COLUMN 疾患啓発(DTC)におけるデジタルマーケティング活用方法~①デジタル広告とは?~

疾患啓発(DTC)におけるデジタルマーケティングとは?

ペイシェントジャーニーに添った疾患啓発(DTC)におけるデジタルマーケティング活用方法のコラムで記載しましたが、Googleを中心としたインターネット検索で、健康医療情報を収集する患者さんが多いデジタル時代において、インターネット検索ユーザーに合った情報提供をすることがカギを握ります。

疾患啓発(DTC)におけるデジタルマーケティング活用方法

ペイシェントジャーニーにおいて疾患啓発(DTC)のデジタルマーケティング活用法

上記の図のように患者さんはインターネット検索等を通じて、健康医療情報を収集し、製薬企業・医療機器メーカーが発信する疾患啓発Webサイトにたどりつき、Webサイトの情報を閲覧します。閲覧後、自分自身に関連しそうだと感じたら、症状チェックシートに記入したり、病院検索サービスを通じて相談できる病院を探し、病院に受診するという行動をとります。

ただし、この一連のデジタル上のペイシェントジャーニーにおいて、情報収集から受診までの間に以下のように様々な障壁があります。

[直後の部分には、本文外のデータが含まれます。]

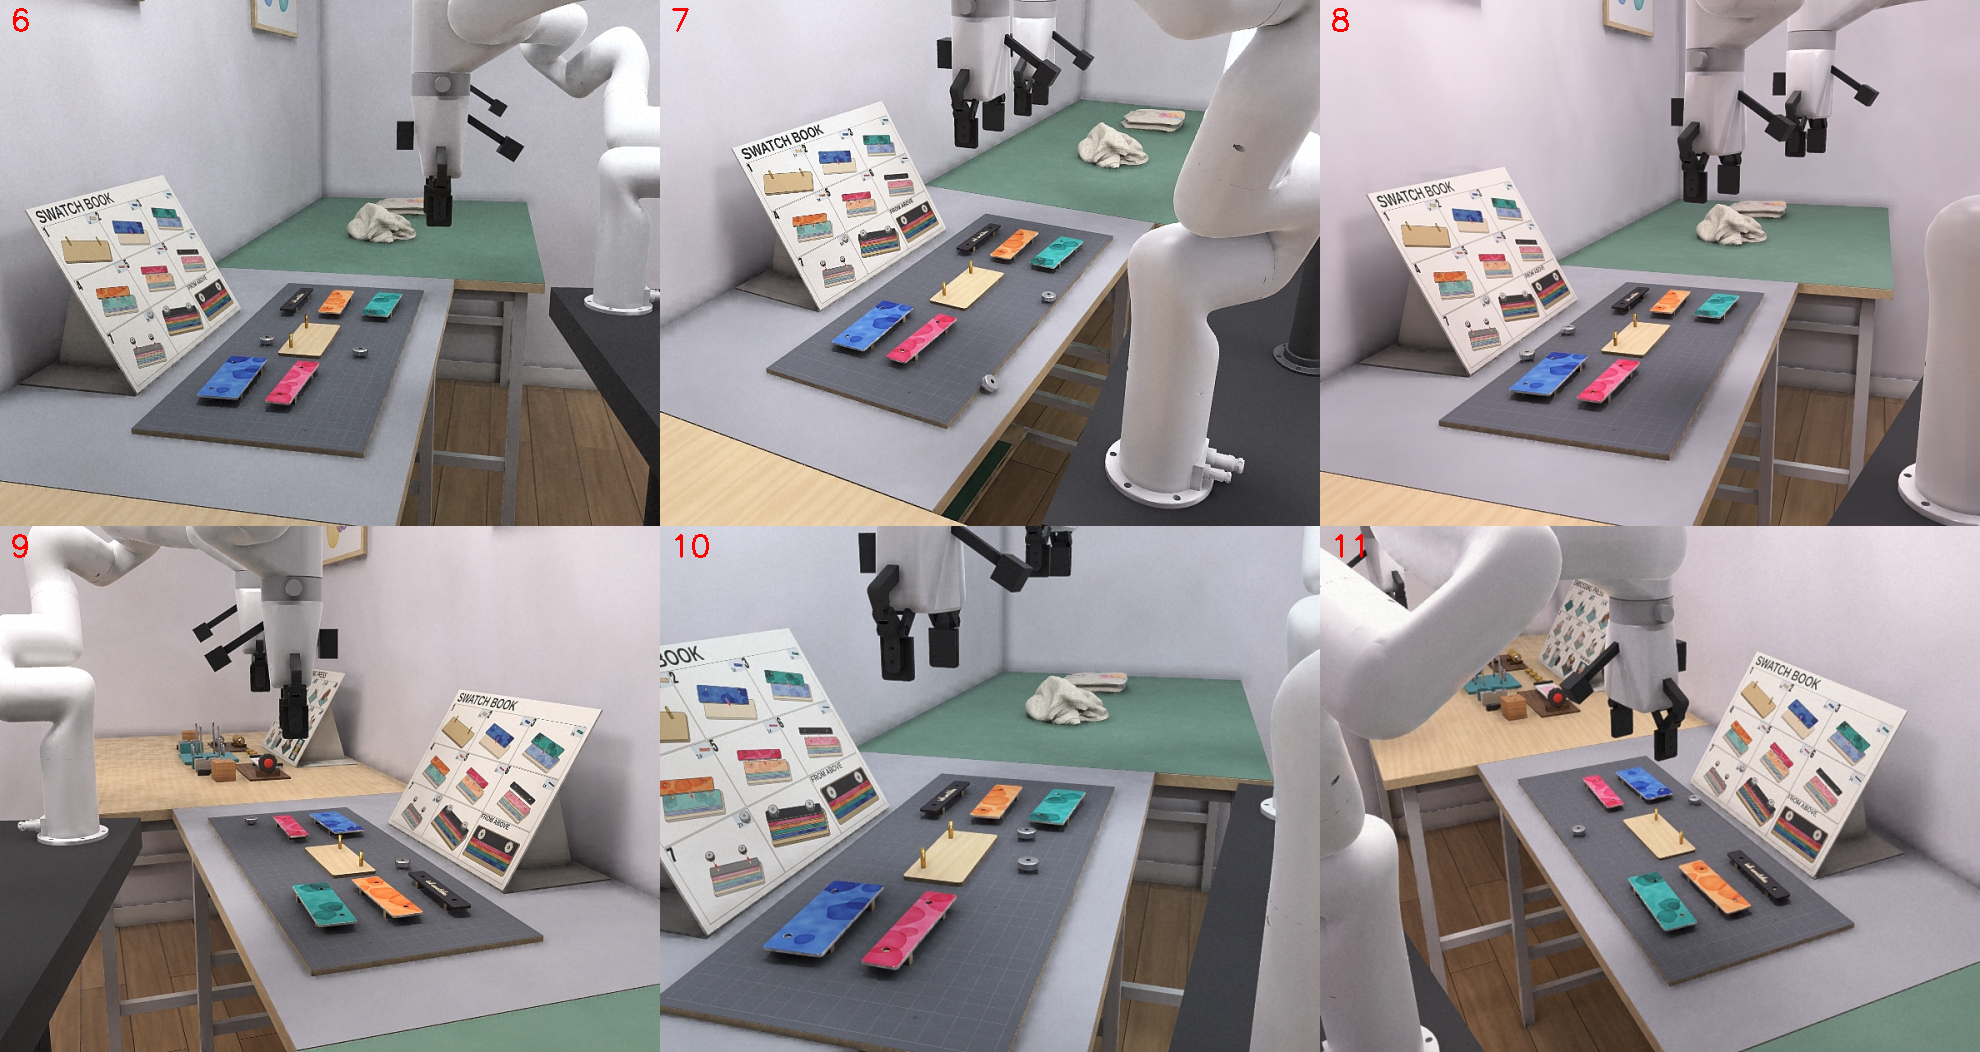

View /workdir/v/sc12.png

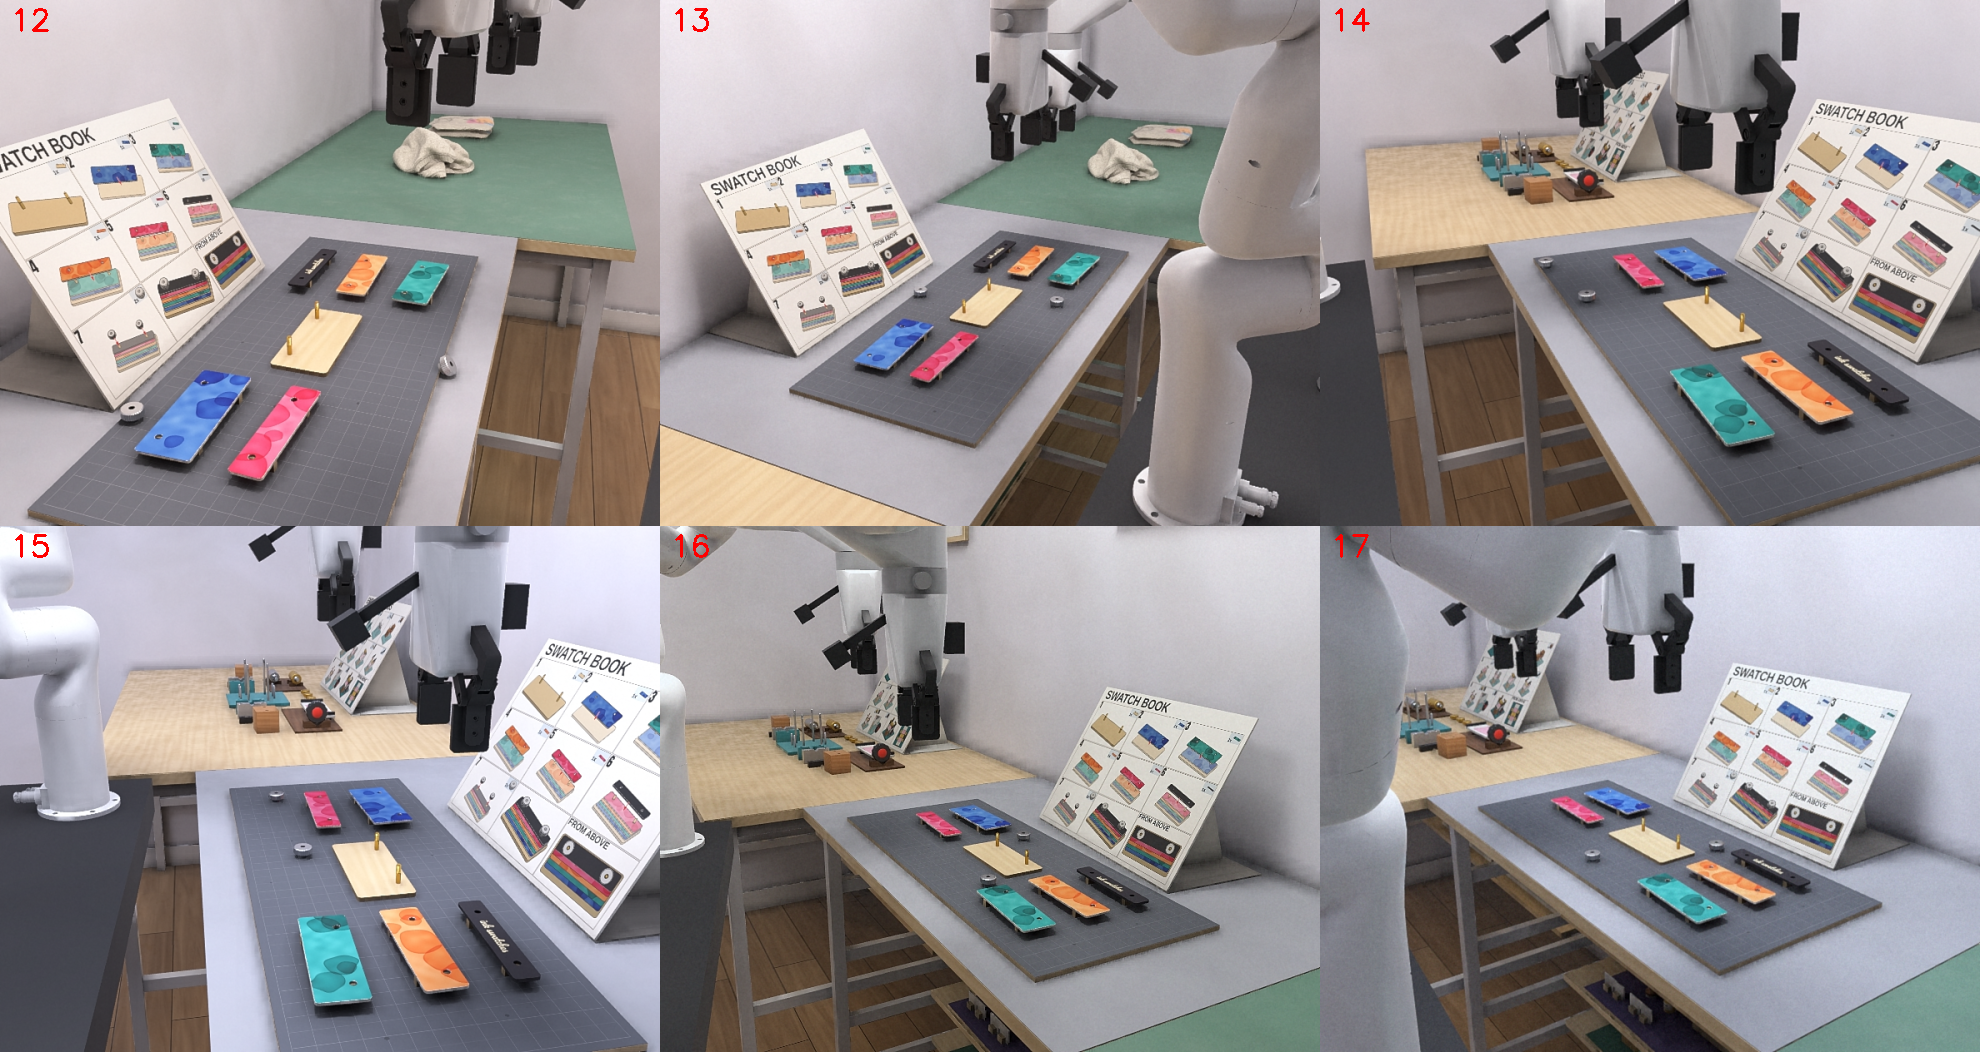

疾患啓発(DTC)におけるデジタルマーケティングの障壁

疾患啓発(DTC)におけるデジタルマーケティングの障壁

特に疾患や治療の解説をしたWebサイトを制作したものの、そのWebサイトの閲覧者が増えないという問題が起きます。大きな原因としては、そもそもで患者さんが探しているキーワードに基づいた情報コンテンツ設計になっていない、つまり検索エンジン最適化(SEO)ができていないことが多く起きています。また、検索エンジンからの流入だけに依存して、認知度向上のためのデジタル広告施策を打っておらず、限られたユーザーにしかリーチできていないことが原因となることも多いです。

本稿では、このWebサイトの閲覧数を増やすためのデジタル広告施策に関して説明していきます。

デジタル広告とは?

デジタル広告とは、インターネット広告とも言われ、インターネット上のWebサイトやWebサービス(検索サイト、ポータルサイト、SNS等)、モバイルアプリ、メール等のデジタル媒体を活用して広告配信することを一般的には指します。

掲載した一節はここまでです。